My 16n Faderbank has been fixed up with new linear sliders and the latest firmware. The USPS tracking still estimates it’ll arrive today, but it was last scanned in Michigan on Tuesday morning, so that’s not for sure. I’ve been missing it; it’s become integral to the way I tend to make music. I found myself working around its lack for a recording last week, and doing something completely different the previous week, but I’ve mostly been putting music-making on hold awaiting its return.


For the past few days, Make Noise has been teasing something new. Cute animations of a skeleton with several overlapping circles for a skull, touching various pads or plates and opening portals, rising into the air, swimming through water and watching LED bar graph meters. Speculation has been fun, and a little crazy and intense in some cases, with some people insisting they knew what it was…

It’s the 0-Ctrl (“Zero Control” or “No Control”), a touch controller and sequencer. Almost exactly like two of their Power Points modules and Brains expander, but improved and with the addition of a clock and a dynamic gate and envelope, in a unit the same size and style as the 0-Coast.

I had the 2xPP/Brains combo for a while in 2018, and it was a nice overall design with the fatal flaw of touchplates that did not like my dry skin. Also it took up a relatively large amount of space in the case. This version solves both problems (and in the Make Noise fashion, you might say it creates new ones). So of course, I had to order one. It’ll take over from my little SQ-1 (though I might keep that as a secondary sequencer when I want patterns to run at different lengths).

What’s fun about this is how it erases the line between (pressure sensitive, freely tunable) controller and sequencer. While the sequence plays, you can jump around to a different step, reverse the flow, or of course change values. You can patch its step gates into the reverse, reset or stop inputs to create loops that reverse direction, and jump into and out of loops by touching one of the plates.

Though all three rows of knobs can be used to control anything, it’s set up to normally mean Pitch, Strength and Time. Strength affects dynamic gates and decay envelopes in a really natural way. Time can alter the groove of the clock away from on-the-grid robotic timing. Either of them can also be controlled externally; having them loop at different pattern lengths than the 0-Ctrl’s own loops will be an extra layer of fun, I think. Recursively self-modifying polyrhythms…


I’ve been considering a Schlappi Engineering Angle Grinder. Like the Filter 8 (which it would replace) and VCFQ, it is a filter that, with resonance, can run as a quadrature oscillator. It also adds a waveshaping section based on comparators that are fed by the filter’s outputs, in a feedback configuration that adds all kinds of interesting overtones and distortion. Right now, I’m waiting to see if a used Angle Grinder pops up on my radar rather than buying new; that way selling the Filter 8 should completely cover its costs.

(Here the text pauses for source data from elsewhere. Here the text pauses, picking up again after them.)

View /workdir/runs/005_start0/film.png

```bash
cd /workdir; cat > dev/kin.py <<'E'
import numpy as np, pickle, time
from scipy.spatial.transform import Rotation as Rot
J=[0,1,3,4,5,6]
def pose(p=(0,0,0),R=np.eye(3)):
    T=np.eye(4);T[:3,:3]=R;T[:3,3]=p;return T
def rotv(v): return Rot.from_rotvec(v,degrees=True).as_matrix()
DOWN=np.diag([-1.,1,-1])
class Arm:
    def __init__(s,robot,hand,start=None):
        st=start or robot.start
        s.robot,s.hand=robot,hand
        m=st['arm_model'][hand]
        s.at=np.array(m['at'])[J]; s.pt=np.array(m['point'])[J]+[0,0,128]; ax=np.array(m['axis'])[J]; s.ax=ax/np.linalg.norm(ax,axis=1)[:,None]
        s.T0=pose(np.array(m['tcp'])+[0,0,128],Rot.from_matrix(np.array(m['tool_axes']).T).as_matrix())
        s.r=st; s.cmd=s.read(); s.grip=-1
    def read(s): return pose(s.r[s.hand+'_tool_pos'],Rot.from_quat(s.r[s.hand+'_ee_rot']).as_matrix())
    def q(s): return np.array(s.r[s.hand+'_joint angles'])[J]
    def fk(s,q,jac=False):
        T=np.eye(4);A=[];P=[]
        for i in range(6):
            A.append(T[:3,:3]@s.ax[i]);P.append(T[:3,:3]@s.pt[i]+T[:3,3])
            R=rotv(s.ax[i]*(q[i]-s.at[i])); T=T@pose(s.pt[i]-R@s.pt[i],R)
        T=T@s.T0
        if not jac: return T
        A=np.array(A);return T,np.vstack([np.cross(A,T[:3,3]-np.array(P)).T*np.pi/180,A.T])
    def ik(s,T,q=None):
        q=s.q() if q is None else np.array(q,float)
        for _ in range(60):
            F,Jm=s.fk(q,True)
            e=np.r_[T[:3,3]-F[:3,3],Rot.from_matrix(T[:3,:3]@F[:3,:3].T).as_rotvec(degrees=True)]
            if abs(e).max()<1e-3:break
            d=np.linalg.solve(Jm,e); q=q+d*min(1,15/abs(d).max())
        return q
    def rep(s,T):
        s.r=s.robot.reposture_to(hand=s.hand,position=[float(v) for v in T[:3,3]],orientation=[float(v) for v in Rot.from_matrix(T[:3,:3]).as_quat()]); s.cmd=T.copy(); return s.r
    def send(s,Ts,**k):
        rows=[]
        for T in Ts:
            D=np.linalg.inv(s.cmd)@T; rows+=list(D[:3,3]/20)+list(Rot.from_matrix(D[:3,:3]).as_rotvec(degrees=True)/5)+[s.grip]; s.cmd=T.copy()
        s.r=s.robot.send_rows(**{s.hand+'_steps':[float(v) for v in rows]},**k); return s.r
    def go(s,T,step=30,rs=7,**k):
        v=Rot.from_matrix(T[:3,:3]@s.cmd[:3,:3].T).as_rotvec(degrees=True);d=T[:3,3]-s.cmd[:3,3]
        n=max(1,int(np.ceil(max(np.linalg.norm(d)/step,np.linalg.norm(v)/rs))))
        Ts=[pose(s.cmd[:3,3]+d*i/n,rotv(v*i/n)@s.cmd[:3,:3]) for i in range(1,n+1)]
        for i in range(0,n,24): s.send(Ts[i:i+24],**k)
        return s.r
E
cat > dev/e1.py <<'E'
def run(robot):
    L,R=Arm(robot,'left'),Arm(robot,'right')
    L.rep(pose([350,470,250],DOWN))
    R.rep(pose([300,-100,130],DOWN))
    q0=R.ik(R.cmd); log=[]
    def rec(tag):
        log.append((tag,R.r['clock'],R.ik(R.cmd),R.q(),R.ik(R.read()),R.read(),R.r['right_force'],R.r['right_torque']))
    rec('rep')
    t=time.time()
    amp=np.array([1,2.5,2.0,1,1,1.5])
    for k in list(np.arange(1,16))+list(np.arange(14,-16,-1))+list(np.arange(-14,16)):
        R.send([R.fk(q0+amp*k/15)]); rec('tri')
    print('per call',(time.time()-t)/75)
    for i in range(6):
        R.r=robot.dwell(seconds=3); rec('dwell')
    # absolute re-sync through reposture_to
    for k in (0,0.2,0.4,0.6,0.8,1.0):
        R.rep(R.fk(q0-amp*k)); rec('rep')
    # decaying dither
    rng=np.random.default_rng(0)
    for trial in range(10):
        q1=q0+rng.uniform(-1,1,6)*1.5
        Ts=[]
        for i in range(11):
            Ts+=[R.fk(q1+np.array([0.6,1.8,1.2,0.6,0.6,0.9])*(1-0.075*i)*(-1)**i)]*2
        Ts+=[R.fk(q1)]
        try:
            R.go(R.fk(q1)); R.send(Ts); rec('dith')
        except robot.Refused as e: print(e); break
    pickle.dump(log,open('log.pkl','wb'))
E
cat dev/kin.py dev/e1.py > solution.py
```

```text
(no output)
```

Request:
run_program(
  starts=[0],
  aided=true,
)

I have found my inspiration, theme and title for album #14. In a recent post I had said “I feel like a lot of processing I do in software is either partially correcting flaws, or carefully introducing them.” It’s not limited to software though, it’s throughout the whole process.

And then I watched Walker Farrell’s video “The Joy of Patching” where (among other things) he mentions an interview with Tony Rolando, founder of Make Noise:

So much of music technology today is designed to do some specific task… What's gorgeous about the modular synthesizer is that it's the exact opposite of that. Often, at trade shows, people will ask me, 'What problem is your product solving?' Typically I say that it's creating them. This product does not solve a single problem, unless you say it solves the problem of inspiration.

So, yeah. The next album is going to be called “Carefully Introducing Problems” or something along those lines.